1 Februari 2019   15:59 Diperbarui: 1 Februari 2019   16:04 908
+
Laporkan Konten
Laporkan Akun
Kompasiana adalah platform blog. Konten ini menjadi tanggung jawab bloger dan tidak mewakili pandangan redaksi Kompas.

Perbedaan gagasan mengenai falsafah kenegaraan di Indonesia,  bukanlah hal yang baru. Sebagai sebuah negara yang usianya mendekati satu abad, Indonesia kerap menghadapi persoalan demikian. Ini merupakan konsekuensi logis, dari  sistem demokrasi yang kita anut. Ragam pemikiran senantiasa hadir dalam ruang publik.  

Pada pra kemerdekaan, berlangsung perdebatan di antara para pendiri bangsa. Tema menonjol  dalam rapat Badan Penyelidik Usaha Persiapan Kemerdekaan Indonesia (BPUPKI), maupun Panitia Persiapan Kemerdekaan Indonesia (PPKI), adalah perihal landasan bernegara. Sebab, hal ini akan membawa implikasi yang luas dalam sistem ketatanegaraan.

Golongan yang sering beda gagasan, adalah golongan kebangsaan (nasionalis) dan golongan agamis. Golongan pertama menghendaki,  sistem bernegara kita adalah sekular -- demokratis. Dalam hal ini, urusan negara terpisah dari urusan agama dan kepercayaan. Sementara itu, golongan kedua yang merupakan tokoh -- tokoh Islam mengajukan gagasan, konsep syariat Islam dimasukkan sebagai landasan bernegara.

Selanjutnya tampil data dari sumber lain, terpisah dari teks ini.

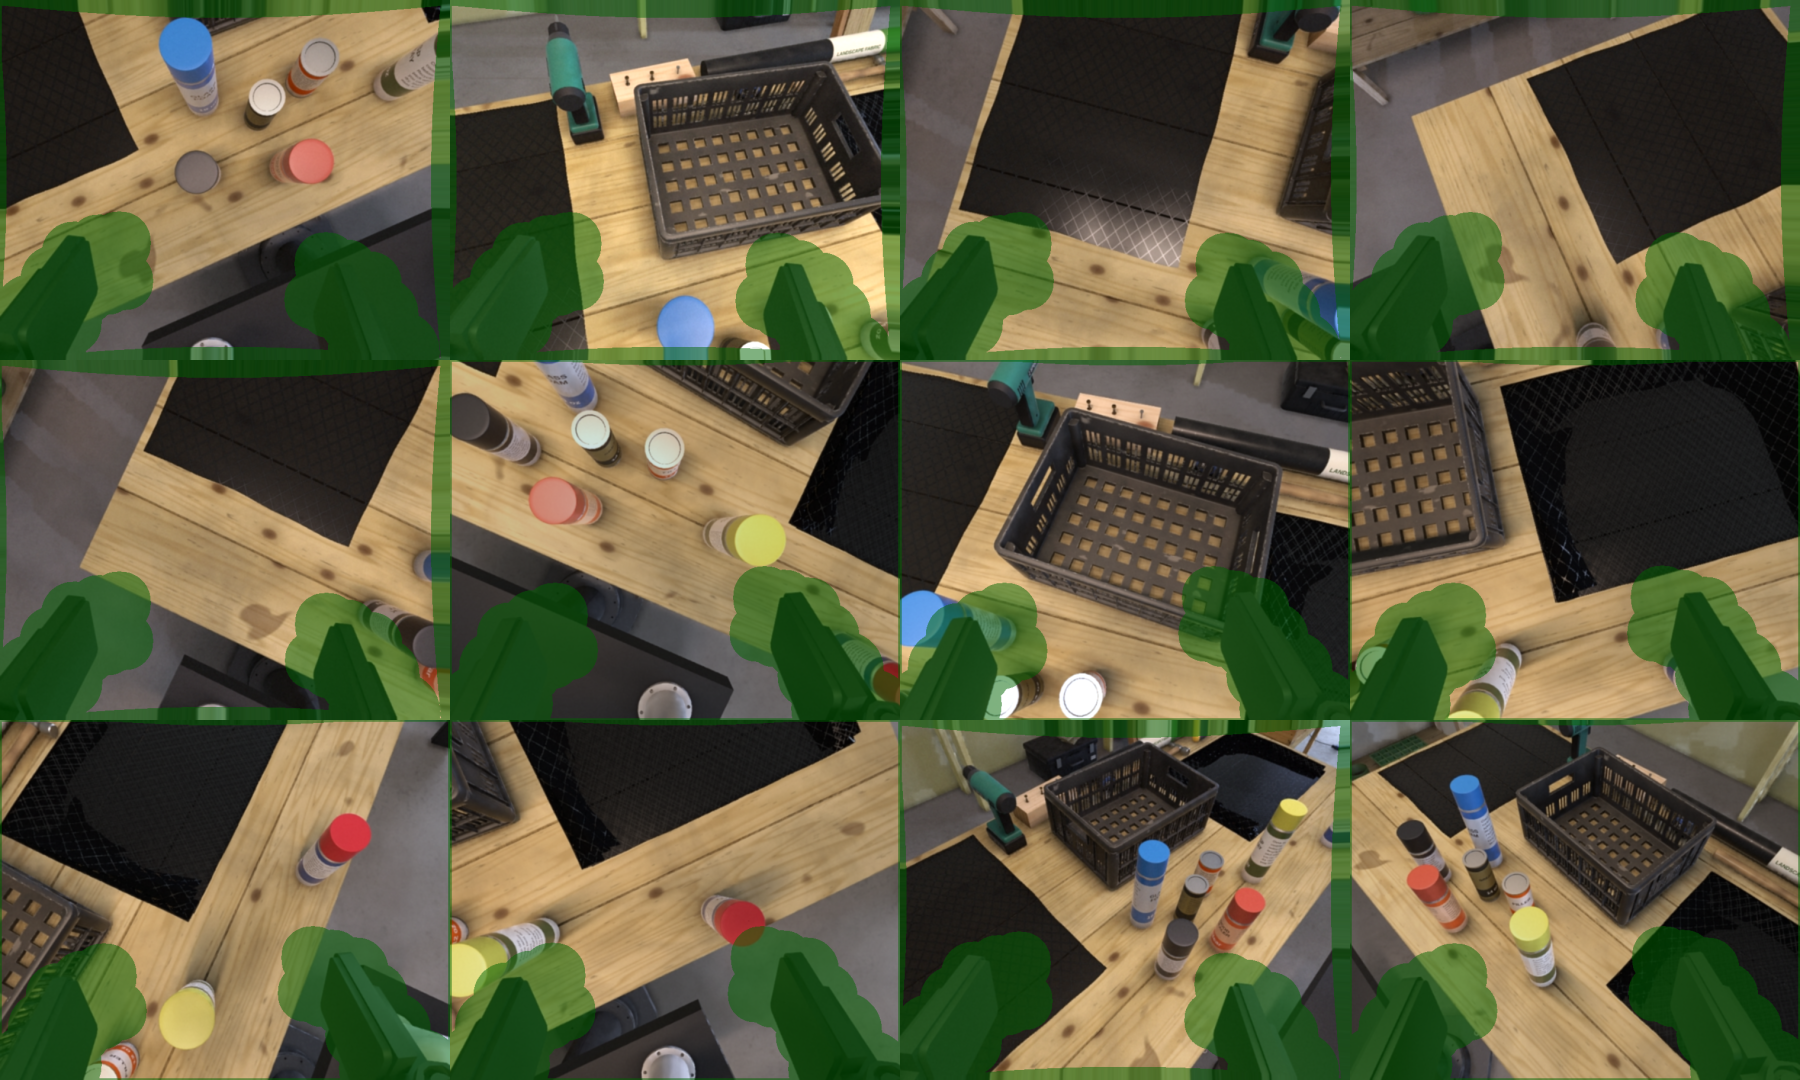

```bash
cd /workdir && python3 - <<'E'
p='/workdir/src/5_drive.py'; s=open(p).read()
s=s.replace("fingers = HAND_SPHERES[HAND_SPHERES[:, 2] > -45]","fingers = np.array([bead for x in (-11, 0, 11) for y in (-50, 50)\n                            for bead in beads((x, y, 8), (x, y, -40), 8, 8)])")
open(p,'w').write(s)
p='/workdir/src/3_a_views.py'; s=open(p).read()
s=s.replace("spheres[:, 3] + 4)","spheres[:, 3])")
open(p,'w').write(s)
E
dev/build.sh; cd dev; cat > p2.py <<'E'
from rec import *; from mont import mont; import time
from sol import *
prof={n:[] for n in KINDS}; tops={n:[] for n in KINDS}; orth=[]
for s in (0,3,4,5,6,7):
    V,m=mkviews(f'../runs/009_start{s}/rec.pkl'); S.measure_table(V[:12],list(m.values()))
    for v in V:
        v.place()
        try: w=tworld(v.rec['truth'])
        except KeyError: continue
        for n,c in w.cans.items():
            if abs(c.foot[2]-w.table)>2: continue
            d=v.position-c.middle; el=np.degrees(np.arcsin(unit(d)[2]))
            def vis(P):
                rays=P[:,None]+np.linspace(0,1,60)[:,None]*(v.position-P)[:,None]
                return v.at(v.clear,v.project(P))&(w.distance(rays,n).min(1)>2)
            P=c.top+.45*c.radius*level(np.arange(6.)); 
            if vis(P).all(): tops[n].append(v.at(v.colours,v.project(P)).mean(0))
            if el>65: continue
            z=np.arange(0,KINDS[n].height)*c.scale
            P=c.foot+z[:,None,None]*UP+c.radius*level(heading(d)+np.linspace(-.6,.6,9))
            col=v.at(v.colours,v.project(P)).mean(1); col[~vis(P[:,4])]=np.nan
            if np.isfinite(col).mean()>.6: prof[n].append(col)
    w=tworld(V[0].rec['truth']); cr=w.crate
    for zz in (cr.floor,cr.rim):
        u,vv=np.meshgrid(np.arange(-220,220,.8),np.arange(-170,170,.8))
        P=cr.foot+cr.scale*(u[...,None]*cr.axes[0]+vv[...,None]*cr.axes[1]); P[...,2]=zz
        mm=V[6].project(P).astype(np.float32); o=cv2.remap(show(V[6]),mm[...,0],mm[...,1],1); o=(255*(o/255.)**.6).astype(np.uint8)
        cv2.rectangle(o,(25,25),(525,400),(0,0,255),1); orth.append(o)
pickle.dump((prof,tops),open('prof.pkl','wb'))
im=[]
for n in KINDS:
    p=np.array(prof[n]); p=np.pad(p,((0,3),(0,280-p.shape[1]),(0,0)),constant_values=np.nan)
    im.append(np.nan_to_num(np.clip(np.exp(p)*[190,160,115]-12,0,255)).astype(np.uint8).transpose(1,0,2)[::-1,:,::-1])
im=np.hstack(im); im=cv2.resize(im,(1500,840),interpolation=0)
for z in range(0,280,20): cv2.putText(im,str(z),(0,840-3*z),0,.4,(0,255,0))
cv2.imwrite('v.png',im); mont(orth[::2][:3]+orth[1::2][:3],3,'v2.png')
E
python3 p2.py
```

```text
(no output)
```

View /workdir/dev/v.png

Dalam Piagam Jakarta, sebuah deklarasi awal kebulatan tekad mewujudkan kemerdekaan Indonesia, termaktub konsep bernegara yang mengakomodir diberlakukannya syariat Islam. Fakta ini terlihat pada kalimat yang berbunyi : "....maka disusunlah kemerdekaan kebangsaan Indonesia itu dalam suatu Hukum Dasar Negara Indonesia, yang terbentuk dalam suatu susunan negara Republik Indonesia yang berkedaulatan rakyat, dengan berdasar kepada ; ke - Tuhanan, dengan kewajiban menjalankan syari'at Islam bagi    pemeluk -- pemeluknya"

Dalam rumusan sila -- sila Pancasila , kata -- kata terkait Syariat Islam itu awalnya dimasukkan. Akan tetapi, melalui pembahasan yang cukup mendalam selanjutnya, ketentuan tersebut disepakati untuk tidak dibuat. Hal itu pada dasarnya dilandasi satu hal penting, yaitu persatuan nasional mempertahankan kemerdekaan lah yang terutama lebih didahulukan.  

Di era orde baru, gagasan mengenai penegakan syariah Islam ini kurang bergaung. Hal ini kemungkinan diakibatkan gaya kepemimpinan rezim pada masa itu, yang kurang memberi ruang  diskursus  mengenai konsep bernegara. Di era ini, Rezim mengupayakan penerapan asas tunggal Pancasila untuk semua golongan, dengan tafsir tunggal dari pemerintah.

Tuntutan penegakan Syariah Islam di Indonesia kembali menggaung, pasca runtuhnya orde baru .             Semakin keras disuarakan dalam dua tahun terakhir ini . Teranyar, Ketua Umum FPI Habib Rizieq dalam pernyataan sikapnya mendukung Pasangan Calon (Paslon) Presiden RI dan Wakil Presiden RI tahun 2018, Prabowo -- Sandi, menyematkan isu penegakan syariat Islam, untuk diterapkan di Indonesia.

Elite FPI itu menghendaki NKRI Bersyariah. Menurutnya, NKRI Bersyariah adalah NKRI yang menjadikan pribumi sebagai tuan di negeri sendiri. NKRI Bersyariah anti korupsi, anti judi dan narkoba, anti pornografi, anti prostitusi, anti LGBT, anti fitnah, anti kebohongan, anti kezaliman.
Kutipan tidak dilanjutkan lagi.